Я снова взглянул на цифру тринадцать на календаре. Сегодня некогда всесильный министр Щёлоков застрелился. Так случилось в моей прошлой жизни. Дату я запомнил, потому что долго рылся в интернете: выяснял, где именно покончил с собой Николай Анисимович. Одни источники утверждали, что случилось это на его даче в Серебряном бору. Другие заявляли, что перед смертью бывший министр вернулся с карабином сына в квартиру на Кутузовском проспекте. Разнилась и информация о написанных Щёлоковым письмах — в частности, о письме к генсеку Черненко. В некоторых статьях утверждали, что Константину Устиновичу бывший министр отправил письмо за три дня до смерти. Другие «информированные источники» говорили, что послание генсеку нашли рядом с телом Щёлокова.
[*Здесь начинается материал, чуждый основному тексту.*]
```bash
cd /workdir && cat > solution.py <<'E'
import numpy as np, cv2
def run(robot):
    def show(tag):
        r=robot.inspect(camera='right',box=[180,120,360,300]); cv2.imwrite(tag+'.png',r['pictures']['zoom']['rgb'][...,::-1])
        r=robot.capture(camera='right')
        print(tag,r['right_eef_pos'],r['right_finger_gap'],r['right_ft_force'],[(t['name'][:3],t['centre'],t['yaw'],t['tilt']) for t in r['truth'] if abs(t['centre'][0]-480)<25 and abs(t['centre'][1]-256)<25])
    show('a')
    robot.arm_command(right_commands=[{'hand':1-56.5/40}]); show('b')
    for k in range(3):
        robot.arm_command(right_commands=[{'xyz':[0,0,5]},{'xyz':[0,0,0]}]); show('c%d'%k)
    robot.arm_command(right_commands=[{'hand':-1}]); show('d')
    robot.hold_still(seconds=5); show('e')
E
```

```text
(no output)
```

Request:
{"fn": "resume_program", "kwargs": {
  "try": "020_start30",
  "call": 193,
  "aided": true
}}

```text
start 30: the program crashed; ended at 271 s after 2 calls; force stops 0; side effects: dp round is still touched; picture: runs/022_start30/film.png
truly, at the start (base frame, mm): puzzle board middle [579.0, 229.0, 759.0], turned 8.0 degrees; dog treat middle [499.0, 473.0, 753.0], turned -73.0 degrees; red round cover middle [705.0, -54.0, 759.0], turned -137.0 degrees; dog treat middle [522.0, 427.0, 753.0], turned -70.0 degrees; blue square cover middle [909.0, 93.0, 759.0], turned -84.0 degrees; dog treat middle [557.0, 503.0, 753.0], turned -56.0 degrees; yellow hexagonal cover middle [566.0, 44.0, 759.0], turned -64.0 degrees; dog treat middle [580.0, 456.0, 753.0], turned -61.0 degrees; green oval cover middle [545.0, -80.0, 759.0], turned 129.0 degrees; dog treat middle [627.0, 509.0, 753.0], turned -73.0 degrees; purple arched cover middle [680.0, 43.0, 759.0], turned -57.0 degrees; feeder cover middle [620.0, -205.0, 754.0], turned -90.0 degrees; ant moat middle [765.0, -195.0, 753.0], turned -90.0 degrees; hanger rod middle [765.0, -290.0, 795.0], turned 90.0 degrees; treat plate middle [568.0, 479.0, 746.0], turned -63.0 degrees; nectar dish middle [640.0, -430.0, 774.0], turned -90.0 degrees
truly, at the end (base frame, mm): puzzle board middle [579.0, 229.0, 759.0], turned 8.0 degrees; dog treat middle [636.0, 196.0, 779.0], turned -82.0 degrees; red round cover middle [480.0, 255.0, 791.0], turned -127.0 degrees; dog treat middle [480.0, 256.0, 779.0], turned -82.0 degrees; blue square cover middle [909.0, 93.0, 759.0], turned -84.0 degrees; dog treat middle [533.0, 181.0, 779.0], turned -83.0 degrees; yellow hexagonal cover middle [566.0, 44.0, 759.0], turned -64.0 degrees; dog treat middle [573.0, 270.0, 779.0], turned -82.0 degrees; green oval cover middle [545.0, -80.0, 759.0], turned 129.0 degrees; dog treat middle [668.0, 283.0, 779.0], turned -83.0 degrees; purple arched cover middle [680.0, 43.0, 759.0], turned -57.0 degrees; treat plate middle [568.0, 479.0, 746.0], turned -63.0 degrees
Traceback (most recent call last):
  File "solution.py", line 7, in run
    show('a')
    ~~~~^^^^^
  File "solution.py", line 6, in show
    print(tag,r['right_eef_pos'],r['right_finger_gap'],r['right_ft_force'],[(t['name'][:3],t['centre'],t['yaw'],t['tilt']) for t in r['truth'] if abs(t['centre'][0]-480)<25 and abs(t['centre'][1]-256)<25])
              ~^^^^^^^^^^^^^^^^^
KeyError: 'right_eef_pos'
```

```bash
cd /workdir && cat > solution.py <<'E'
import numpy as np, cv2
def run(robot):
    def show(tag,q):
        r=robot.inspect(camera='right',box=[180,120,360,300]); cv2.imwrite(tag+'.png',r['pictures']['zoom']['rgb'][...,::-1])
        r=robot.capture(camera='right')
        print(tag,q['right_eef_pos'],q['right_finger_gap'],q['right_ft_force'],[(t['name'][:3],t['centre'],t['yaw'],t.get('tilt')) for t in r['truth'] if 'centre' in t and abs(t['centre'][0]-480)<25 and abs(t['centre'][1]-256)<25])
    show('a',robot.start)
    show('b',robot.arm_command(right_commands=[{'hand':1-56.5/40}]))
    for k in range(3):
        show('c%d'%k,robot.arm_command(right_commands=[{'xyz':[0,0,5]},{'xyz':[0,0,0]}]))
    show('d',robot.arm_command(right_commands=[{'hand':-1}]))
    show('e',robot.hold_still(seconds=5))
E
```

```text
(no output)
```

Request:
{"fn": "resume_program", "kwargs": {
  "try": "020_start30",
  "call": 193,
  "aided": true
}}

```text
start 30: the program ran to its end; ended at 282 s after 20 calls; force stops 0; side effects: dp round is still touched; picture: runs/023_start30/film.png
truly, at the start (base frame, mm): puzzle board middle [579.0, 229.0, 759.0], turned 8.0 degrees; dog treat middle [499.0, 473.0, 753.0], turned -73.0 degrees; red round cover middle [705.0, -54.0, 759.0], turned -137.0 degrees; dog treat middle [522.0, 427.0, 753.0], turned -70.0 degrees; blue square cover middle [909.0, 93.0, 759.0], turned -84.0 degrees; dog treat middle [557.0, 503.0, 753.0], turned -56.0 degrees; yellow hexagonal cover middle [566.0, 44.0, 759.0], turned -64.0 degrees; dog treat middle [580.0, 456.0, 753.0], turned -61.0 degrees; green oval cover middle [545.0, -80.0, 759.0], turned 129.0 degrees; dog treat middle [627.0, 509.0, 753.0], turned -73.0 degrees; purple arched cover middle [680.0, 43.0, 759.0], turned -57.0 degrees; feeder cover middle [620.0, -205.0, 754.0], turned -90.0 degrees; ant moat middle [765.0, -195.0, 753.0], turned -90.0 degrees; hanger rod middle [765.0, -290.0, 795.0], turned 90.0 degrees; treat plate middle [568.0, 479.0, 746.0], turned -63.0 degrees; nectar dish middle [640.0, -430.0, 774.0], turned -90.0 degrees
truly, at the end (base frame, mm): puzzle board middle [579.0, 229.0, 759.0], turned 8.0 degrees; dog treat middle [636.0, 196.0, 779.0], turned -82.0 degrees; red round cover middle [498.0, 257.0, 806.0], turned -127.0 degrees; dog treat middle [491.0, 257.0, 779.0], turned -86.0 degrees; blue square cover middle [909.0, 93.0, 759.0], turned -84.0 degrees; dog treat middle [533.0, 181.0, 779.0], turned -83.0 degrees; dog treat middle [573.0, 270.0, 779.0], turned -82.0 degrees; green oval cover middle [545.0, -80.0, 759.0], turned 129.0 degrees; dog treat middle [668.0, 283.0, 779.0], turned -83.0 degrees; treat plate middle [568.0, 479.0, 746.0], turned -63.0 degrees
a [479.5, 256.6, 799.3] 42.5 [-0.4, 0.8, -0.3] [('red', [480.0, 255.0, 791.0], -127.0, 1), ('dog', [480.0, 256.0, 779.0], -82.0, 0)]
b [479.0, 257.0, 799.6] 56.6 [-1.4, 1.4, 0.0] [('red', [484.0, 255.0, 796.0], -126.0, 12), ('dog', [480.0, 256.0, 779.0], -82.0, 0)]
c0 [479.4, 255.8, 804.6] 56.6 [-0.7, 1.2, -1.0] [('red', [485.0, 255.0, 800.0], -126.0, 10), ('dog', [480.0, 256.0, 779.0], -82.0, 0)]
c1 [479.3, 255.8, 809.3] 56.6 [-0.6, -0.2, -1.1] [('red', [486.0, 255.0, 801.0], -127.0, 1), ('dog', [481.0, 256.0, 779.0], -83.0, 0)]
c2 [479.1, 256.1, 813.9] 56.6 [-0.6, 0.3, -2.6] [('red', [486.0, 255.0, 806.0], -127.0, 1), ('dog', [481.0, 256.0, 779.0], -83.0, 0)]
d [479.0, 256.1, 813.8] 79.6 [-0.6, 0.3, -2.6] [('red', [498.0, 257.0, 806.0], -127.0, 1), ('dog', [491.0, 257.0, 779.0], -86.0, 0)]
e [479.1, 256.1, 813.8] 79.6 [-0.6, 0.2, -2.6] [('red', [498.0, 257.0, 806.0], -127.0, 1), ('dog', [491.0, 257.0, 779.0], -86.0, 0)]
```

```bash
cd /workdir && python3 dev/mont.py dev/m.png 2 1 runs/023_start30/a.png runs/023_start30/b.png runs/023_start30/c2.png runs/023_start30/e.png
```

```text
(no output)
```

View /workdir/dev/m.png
До «правды» я тогда так и не докопался: отвлёкся на другие дела. Потому рассказывал Лукину о письме к Черненко в формате «или, или». Как и о месте самоубийства бывшего главного милиционера СССР. Сказал, что во всех версиях присутствовал карабин и письмо. Не отличалась в источниках и дата: тринадцатое декабря — на следующий день после известия о лишении Николая Анисимовича госнаград и звания Героя Социалистического Труда. На мой вопрос о том, почему он вдруг так заинтересовался судьбой Щёлокова, бывший боевой лётчик ответил уклончиво (в духе «видел его — неплохой он мужик»). «Та самая» дата (тринадцатое декабря) подходила к концу. Я прислушивался к звукам из телевизора за стеной и размышлял: увижу ли я завтра в газетах некролог Щёлокову.
Надежда Сергеевна уснула ближе к полуночи — за четверть часа до этого в её комнате умолк телевизор. Я так и не выяснил причину Надиной сегодняшней бессонницы. Сам бы я уже видел десятый сон, если бы не завёрнутый в грязную газету и в мокрое полотенце нож, дожидавшийся своего часа под моей кроватью. Я не однажды представлял, как отреагировала бы на папино задержание милиционерами Надя Иванова. Гадал: а поверила бы она в причастность её жениха к смерти Оксаны Локтевой? Вспоминал и о том, что в прошлом я сам временами сомневался в папиной невиновности. Пусть я и просидел вместе с отцом весь тот день дома (когда умерла та девятиклассница). Но после, уже взрослый, читал «умные» статьи об избирательности памяти — особенно детской.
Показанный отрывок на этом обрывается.